I am going through the same thing...I have this little bubble under my Belly Button...and it's uncomfortable. And there are times it even hurts.
While going through the worst of the w/d I lived in the B/R so maybe everything is settling down.
Hopefully someone here will have an answer. I thought it was just me.
Happy New Year
Gip
Good morning, happy new year. Day 4 for me. Tired, sluggish, but slightly better.
I haven't read about "distension" as a w/d symptom but GI problems and "stomach cramps" are definitely part of the package. Opiates hit central nervous system (the high) and peripheral nervous system (pain reduction, respritory, heart, etc. AND GI tract). When on opiates there is the whole slowing down of the GI tract with constipation. Then, without anything to slow down peristalisis (smooth muscle movement of the bowels) they all WAKE UP and hence the runs. I've had that during w/d...stomach cramps, runs, totally dehydrated, couldn't keep anything in...it would go right through me. I remember one time looking at myself in the mirror during a past w/d and seeing a bloated gut and saying "do you see what you are doing to yourself?" I've even had gagging, wrteching happen-usually around day 2 or 3 as my upper GI is coming online. Pepto-Bismol and Immodium have been slightly helpful for me.

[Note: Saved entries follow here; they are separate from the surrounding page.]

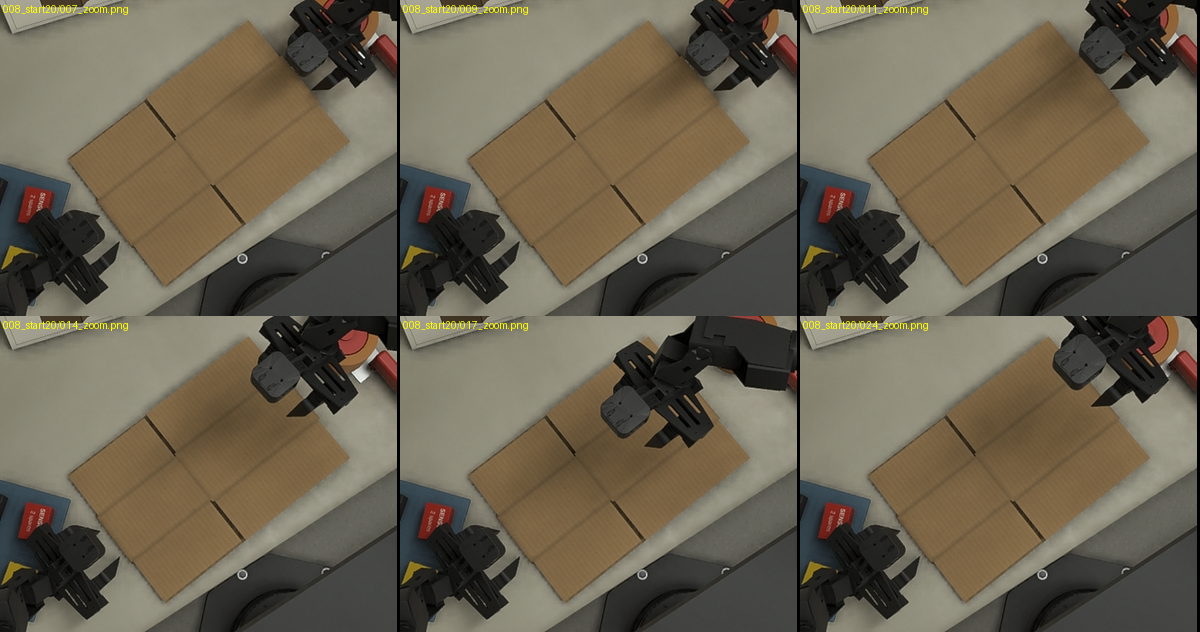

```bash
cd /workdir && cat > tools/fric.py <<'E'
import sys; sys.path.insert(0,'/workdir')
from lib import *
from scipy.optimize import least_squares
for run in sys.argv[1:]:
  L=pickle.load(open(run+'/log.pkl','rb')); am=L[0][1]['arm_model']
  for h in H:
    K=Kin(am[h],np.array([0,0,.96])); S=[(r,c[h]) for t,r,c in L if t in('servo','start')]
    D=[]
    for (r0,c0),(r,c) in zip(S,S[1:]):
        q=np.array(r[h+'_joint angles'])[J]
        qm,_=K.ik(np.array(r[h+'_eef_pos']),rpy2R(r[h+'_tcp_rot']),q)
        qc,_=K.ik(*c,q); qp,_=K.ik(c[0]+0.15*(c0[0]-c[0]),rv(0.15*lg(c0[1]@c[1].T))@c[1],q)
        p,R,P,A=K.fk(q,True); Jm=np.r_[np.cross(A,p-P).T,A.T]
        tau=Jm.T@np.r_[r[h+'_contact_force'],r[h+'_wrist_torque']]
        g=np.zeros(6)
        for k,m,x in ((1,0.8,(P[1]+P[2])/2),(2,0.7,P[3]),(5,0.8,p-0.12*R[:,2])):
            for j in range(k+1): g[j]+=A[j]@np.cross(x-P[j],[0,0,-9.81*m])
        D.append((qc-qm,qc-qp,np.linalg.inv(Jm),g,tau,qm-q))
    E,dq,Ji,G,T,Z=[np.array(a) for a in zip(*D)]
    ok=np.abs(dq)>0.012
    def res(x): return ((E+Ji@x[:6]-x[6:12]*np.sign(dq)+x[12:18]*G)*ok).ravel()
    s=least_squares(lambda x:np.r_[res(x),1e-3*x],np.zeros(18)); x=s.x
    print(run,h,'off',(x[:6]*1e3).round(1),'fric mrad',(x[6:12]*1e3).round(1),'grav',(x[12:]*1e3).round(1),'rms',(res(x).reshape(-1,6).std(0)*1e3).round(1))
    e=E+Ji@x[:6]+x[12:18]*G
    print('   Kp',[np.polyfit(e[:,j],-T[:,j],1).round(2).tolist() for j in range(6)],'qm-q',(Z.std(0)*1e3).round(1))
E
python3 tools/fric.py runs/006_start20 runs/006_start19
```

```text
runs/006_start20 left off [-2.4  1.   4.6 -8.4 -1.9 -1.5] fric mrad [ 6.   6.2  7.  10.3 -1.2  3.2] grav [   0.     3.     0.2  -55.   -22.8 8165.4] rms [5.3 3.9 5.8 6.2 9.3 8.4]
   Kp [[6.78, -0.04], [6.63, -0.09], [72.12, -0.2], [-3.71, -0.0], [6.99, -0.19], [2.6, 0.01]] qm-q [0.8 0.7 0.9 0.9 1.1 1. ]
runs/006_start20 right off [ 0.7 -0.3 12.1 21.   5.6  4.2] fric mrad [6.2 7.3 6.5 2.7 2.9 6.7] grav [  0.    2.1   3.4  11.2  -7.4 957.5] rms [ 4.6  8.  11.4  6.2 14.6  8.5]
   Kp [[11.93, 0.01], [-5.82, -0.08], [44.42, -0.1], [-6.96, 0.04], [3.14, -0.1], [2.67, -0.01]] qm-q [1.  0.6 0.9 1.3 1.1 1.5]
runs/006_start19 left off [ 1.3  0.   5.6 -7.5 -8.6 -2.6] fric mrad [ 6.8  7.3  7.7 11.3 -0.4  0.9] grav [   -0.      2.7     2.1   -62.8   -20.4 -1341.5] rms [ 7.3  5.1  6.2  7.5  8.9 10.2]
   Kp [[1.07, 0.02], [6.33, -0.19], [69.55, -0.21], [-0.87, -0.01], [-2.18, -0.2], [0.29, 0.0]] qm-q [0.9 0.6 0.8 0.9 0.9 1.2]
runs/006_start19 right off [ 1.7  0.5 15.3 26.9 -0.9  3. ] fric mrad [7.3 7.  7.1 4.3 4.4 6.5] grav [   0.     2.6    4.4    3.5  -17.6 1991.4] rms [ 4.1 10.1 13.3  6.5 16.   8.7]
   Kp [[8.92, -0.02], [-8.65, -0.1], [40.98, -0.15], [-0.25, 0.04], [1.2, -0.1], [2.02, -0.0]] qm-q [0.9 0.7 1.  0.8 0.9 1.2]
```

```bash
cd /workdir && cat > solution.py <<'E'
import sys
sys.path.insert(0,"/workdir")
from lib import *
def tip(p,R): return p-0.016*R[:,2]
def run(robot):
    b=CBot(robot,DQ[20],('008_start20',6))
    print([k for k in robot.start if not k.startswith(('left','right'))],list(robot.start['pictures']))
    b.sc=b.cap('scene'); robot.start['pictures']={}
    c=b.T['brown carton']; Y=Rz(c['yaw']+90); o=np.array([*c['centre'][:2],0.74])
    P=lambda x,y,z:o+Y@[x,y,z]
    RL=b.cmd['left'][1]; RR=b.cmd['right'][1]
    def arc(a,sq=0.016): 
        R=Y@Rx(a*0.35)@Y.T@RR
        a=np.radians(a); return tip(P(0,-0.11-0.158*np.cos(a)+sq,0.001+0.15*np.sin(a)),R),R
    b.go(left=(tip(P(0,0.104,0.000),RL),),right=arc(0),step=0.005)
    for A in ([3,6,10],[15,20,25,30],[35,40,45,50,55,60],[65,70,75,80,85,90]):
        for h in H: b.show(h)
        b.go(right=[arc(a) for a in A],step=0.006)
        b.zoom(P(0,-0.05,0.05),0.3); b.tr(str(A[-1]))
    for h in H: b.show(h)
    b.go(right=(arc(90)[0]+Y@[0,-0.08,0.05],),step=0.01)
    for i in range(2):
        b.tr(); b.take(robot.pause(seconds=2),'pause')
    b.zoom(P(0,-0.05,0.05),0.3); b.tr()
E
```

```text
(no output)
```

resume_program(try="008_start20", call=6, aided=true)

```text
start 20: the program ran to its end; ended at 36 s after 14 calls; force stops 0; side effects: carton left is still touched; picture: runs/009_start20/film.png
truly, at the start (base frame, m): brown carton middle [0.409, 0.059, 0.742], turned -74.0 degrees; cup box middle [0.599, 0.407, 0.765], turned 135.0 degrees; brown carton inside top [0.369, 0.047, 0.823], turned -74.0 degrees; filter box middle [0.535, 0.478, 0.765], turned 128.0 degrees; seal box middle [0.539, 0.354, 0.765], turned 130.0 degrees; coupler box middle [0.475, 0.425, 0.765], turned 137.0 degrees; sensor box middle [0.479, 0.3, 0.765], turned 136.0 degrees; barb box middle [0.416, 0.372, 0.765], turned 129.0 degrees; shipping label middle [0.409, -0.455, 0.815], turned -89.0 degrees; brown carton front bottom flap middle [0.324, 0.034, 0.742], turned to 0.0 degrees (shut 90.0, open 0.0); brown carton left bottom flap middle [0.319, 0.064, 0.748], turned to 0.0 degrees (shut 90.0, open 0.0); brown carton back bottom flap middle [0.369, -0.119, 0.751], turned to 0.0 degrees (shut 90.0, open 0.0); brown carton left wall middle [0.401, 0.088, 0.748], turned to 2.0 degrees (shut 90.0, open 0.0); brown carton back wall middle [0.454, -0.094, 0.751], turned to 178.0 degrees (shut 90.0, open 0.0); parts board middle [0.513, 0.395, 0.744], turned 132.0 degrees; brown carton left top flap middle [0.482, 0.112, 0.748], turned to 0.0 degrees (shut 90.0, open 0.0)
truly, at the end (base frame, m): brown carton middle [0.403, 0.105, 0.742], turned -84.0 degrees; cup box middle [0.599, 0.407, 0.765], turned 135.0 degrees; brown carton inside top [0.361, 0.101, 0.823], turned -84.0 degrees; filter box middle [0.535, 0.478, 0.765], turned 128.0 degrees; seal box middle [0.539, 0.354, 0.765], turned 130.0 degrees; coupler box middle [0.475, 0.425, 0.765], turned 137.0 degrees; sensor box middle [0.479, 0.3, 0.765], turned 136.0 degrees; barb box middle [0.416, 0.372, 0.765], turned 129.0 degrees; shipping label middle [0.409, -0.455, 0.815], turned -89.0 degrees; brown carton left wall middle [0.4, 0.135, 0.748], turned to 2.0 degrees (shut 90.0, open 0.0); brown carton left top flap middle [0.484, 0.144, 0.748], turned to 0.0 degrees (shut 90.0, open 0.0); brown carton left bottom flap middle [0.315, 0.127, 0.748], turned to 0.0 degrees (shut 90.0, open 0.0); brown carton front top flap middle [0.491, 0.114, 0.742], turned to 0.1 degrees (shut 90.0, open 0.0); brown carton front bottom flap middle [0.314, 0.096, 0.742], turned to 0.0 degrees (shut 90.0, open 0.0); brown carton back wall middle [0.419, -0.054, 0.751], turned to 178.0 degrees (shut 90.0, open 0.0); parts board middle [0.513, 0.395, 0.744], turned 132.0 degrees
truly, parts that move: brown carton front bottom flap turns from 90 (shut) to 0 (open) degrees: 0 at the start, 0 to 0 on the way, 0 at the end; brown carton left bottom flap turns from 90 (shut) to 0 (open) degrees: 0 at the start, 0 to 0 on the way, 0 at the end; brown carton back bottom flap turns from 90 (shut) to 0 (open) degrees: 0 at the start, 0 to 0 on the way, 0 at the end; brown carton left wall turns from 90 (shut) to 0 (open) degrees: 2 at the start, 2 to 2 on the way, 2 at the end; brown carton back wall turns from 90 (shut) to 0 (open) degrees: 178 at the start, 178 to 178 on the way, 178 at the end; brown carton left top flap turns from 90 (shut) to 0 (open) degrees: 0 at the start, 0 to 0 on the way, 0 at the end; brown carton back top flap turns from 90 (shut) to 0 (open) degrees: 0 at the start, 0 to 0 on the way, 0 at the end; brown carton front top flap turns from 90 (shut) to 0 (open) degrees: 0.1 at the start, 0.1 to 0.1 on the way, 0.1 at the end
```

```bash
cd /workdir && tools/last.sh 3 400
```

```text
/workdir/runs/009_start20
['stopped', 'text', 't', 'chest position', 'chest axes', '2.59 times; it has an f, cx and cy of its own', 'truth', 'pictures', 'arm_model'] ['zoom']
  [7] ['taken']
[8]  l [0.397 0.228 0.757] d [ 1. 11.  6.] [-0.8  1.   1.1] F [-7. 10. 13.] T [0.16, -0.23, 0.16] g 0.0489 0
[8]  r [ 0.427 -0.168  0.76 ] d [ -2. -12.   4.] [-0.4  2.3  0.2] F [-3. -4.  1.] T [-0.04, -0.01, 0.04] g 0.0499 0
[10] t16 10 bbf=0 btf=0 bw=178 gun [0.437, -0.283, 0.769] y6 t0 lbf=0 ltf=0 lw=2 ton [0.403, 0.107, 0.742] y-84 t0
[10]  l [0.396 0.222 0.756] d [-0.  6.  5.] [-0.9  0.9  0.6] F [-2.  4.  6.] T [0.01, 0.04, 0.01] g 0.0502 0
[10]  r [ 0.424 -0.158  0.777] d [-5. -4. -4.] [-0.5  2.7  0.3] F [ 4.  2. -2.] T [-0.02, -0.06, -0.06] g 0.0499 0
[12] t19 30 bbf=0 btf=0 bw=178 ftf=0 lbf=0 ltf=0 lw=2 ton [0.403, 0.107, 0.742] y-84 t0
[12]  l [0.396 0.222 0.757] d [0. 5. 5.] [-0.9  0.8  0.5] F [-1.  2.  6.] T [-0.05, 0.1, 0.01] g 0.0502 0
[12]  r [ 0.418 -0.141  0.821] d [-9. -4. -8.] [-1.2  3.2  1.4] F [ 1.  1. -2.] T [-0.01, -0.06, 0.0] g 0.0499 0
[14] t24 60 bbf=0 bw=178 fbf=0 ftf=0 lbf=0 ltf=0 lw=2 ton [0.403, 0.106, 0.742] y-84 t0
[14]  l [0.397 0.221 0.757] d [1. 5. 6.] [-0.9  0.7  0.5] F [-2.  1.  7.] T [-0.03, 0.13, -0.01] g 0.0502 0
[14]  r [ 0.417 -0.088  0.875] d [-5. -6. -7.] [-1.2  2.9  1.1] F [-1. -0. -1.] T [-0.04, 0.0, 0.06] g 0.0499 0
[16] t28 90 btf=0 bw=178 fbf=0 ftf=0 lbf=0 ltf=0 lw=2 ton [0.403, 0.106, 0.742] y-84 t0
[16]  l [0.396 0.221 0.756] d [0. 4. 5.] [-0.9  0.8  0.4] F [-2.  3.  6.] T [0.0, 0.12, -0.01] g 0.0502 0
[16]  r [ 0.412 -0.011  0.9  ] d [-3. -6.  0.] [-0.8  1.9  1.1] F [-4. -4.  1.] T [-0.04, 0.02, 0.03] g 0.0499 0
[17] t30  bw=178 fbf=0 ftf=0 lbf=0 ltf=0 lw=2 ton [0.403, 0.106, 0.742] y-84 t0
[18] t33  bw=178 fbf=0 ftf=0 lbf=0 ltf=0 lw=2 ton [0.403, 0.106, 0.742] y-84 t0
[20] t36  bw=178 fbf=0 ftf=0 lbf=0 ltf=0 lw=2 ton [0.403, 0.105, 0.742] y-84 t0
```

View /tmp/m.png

Ultram reportedly only hits peripheral nervous system so it claims to reduce pain "without the high." I don't know about this...just passing on what I've heard.
I don't know if this is helpful but I'm posting for what it is worth. Simply coming to this forum and seeing others struggle and chip away towards clarity hour by hour and day by day has been helpful for me. For those who haven't gone through addiction or w/d, they have no idea what it is like so hearing about others who are going through what I am experiencing is helpful.
W/d is like blood poisoning...it is with me, in me, all through me, persistent, all encompassing, wherever I go or whatever I do it is there surrounding my thoughts, feelings and physiology. There is no way around it...I didn't WANT it, but it is a result of my abuse of Norco.
Everyone keep up the good work. The cellophane wrapping us in the pain of w/d DOES slowly unwrap with time.